Ce sont la géographie et l’environnement, montre-t-il, remontant 13.000 ans d’histoire, qui ont fabriqué les énormes dissemblances dans la croissance humaine. Une civilisation agricole, sédentaire, artisanale, technicienne a pu croître au Moyen-Orient, dans le Croissant Fertile, parce que le lin et ses fibres, le blé, l’orge, les pois chiches, les lentilles qui permettent d’emmagasiner des vivres y poussaient à l’état sauvage. Cinq espèces d’animaux décisives pour l’alimentation, le transport et le trait y vivaient : les chiens, les moutons, les porcs, les bovins, le cheval - qui a tant impressionné les Incas. Comparez avec l’Australie, écrit-il, elle n’abrite aucun mammifère domesticable, et une seule plante cultivable : une noix. L’agriculture sédentaire, une civilisation urbaine ne pouvait se développer là. Une civilisation de chasseur cueilleurs oui, déployant une intense culture du rêve, pleine d’arts magiques - car les hommes partout déploient leur intelligence, leur imagination et leurs talents, même dans les déserts et les îles isolées. Allez voir l’extraordinaire exposition virtuelle que vient d’ouvrir le musée du Quai Branly pour vous en convaincre : http://www.quaibranly.fr.

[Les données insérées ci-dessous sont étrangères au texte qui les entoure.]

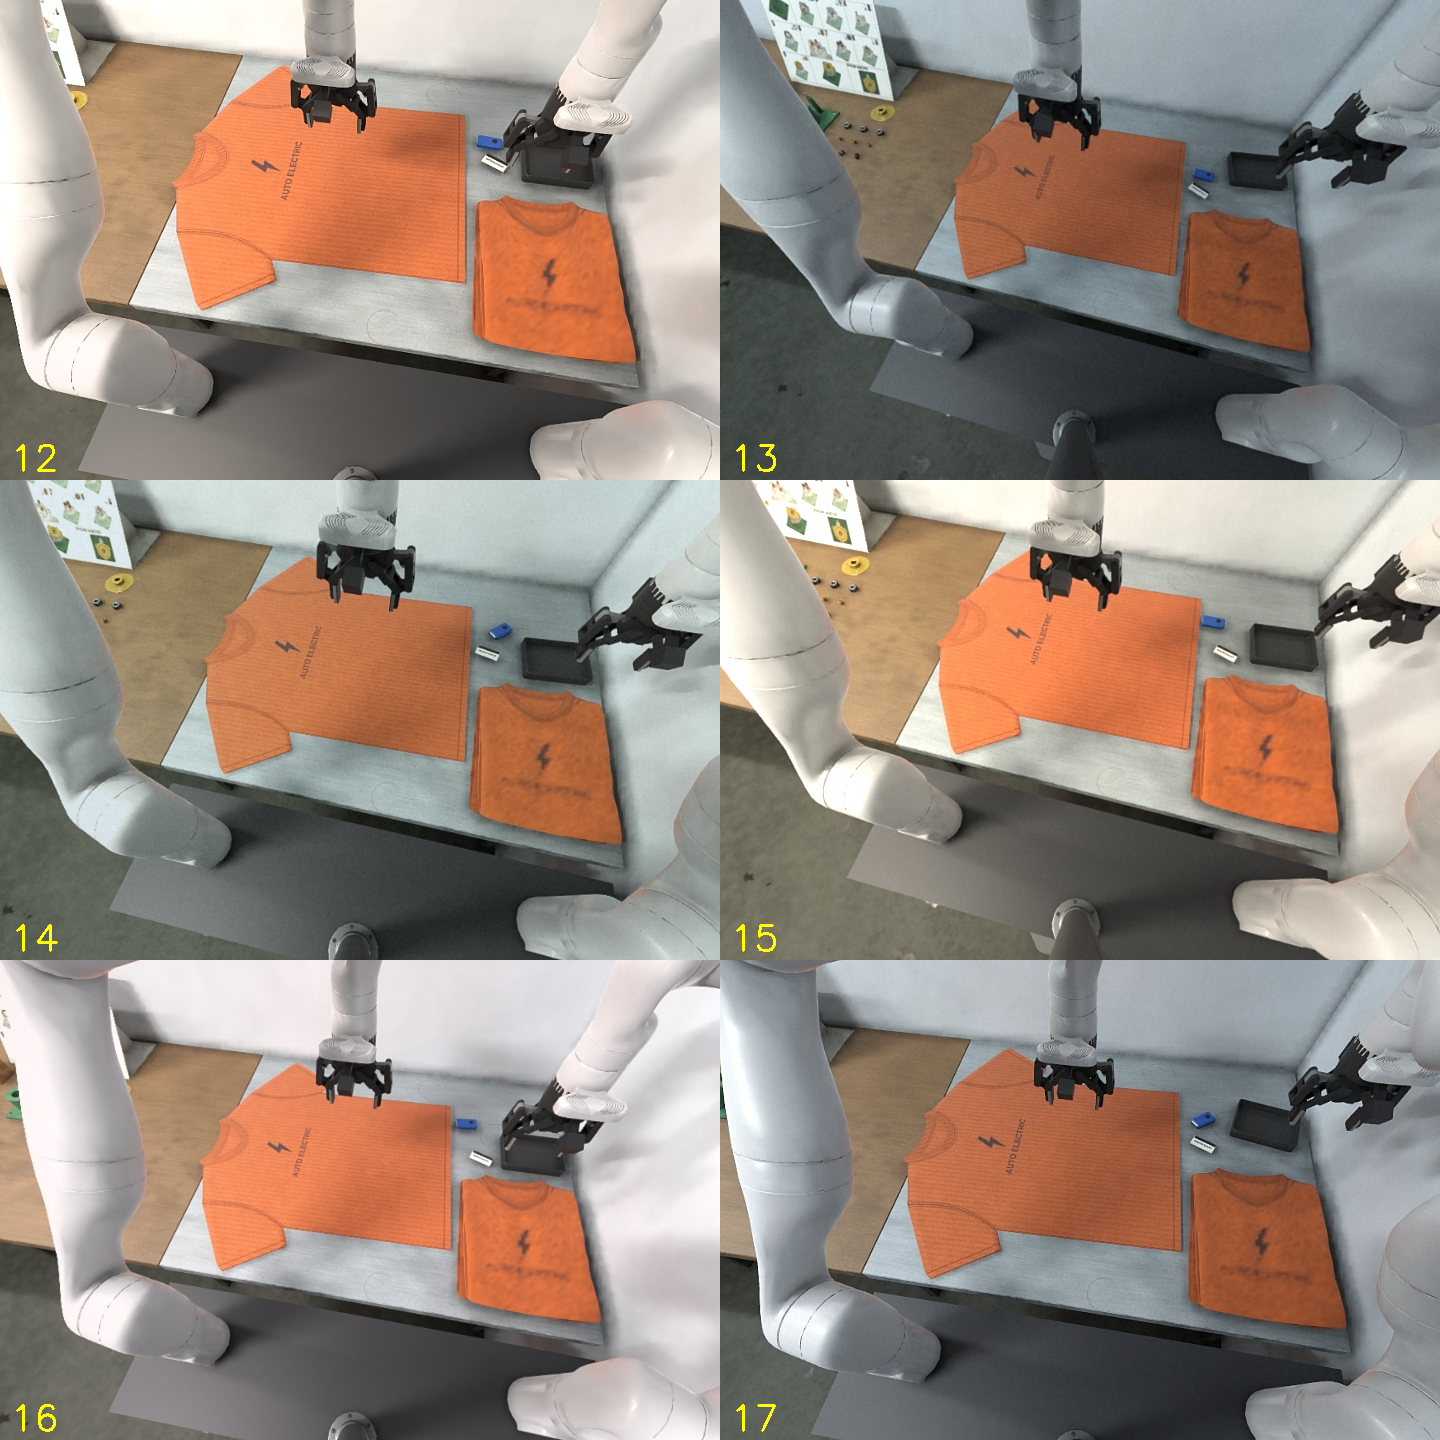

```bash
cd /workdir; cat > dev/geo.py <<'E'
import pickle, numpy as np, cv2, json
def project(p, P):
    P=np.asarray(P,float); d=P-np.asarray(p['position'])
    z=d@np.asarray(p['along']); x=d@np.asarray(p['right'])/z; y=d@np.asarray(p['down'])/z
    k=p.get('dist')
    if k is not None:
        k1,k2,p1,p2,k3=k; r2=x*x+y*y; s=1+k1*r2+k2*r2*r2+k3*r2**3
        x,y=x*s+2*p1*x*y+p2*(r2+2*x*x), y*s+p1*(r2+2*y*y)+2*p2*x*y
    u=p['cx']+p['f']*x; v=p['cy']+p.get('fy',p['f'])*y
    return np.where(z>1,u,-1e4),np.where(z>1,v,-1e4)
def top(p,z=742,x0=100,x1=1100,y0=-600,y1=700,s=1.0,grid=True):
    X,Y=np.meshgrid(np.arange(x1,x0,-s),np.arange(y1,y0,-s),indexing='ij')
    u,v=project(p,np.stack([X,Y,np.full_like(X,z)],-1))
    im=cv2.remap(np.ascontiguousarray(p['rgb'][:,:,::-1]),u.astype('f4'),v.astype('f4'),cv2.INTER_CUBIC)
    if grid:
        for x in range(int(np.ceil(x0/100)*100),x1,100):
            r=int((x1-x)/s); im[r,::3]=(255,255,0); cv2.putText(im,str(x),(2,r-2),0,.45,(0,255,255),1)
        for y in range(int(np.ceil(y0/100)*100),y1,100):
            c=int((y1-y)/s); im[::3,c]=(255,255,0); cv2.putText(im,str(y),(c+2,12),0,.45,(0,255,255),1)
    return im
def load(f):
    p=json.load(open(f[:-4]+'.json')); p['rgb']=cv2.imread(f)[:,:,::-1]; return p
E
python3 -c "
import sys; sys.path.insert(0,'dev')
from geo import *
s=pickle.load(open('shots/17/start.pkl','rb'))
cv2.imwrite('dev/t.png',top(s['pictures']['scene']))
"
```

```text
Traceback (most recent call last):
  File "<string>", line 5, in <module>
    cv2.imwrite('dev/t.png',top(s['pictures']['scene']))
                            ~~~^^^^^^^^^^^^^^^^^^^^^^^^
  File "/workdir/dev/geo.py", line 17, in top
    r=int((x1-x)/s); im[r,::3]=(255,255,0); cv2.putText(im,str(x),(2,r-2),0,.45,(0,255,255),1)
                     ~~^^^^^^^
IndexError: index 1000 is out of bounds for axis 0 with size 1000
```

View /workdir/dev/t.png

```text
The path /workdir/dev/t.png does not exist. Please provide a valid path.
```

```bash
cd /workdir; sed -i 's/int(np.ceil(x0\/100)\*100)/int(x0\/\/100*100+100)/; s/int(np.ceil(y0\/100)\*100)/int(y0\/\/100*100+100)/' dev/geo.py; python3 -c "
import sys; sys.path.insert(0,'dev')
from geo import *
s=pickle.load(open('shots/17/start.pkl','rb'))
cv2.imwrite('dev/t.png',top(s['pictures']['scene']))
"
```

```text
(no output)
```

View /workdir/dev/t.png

Remarquez qu’à l’époque de Babylone, du « miracle grec » ou de la république romaine, l’Europe du Nord était, rappelle Jared Diamond, un « trou perdu ». On ne lui connaît aucun apport significatif à la civilisation mondiale avant les années 1000. Alors pourquoi devient-elle le coeur de l’Occident ? La géographie a voulu qu’elle soit installée sur la route de communication directe est-ouest avec le Moyen-orient, via l’Espagne et la Méditerranée. L’Europe retardataire hérite alors de la métallurgie et des artisanats romains, la navigation à voile, des techniques militaires, du droit et de la centralisation politique sans les avoir inventés. Quand le Moyen-Orient périclite, déforesté par les armées romaines, les sols usés et desséchés, l’Europe aux précipitations abondantes et aux terres grasses, tournée vers l’Atlantique et les Indes Orientales, sait mettre à profit ces avantages. Peu de régions au monde ont hérité d’une une telle chance géographique : avec cet axe Sud-Nord si enrichissant.
Hélas, nos sénateurs ont décidé d’y dresser le mois dernier plein de nouveaux barrages et obstacles – d’y instituer une sorte de barrière génétique pour empécher les regroupements familiaux.
De l'inégalité parmi les sociétés : Essai sur l'homme et l'environnement dans l'histoire. Jared Diamond. Folio. Gallimard. Effondrement. Comment les sociétés décident de leur disparition ou leur survie. Jared Diamond. Gallimard . Nrf/Essais.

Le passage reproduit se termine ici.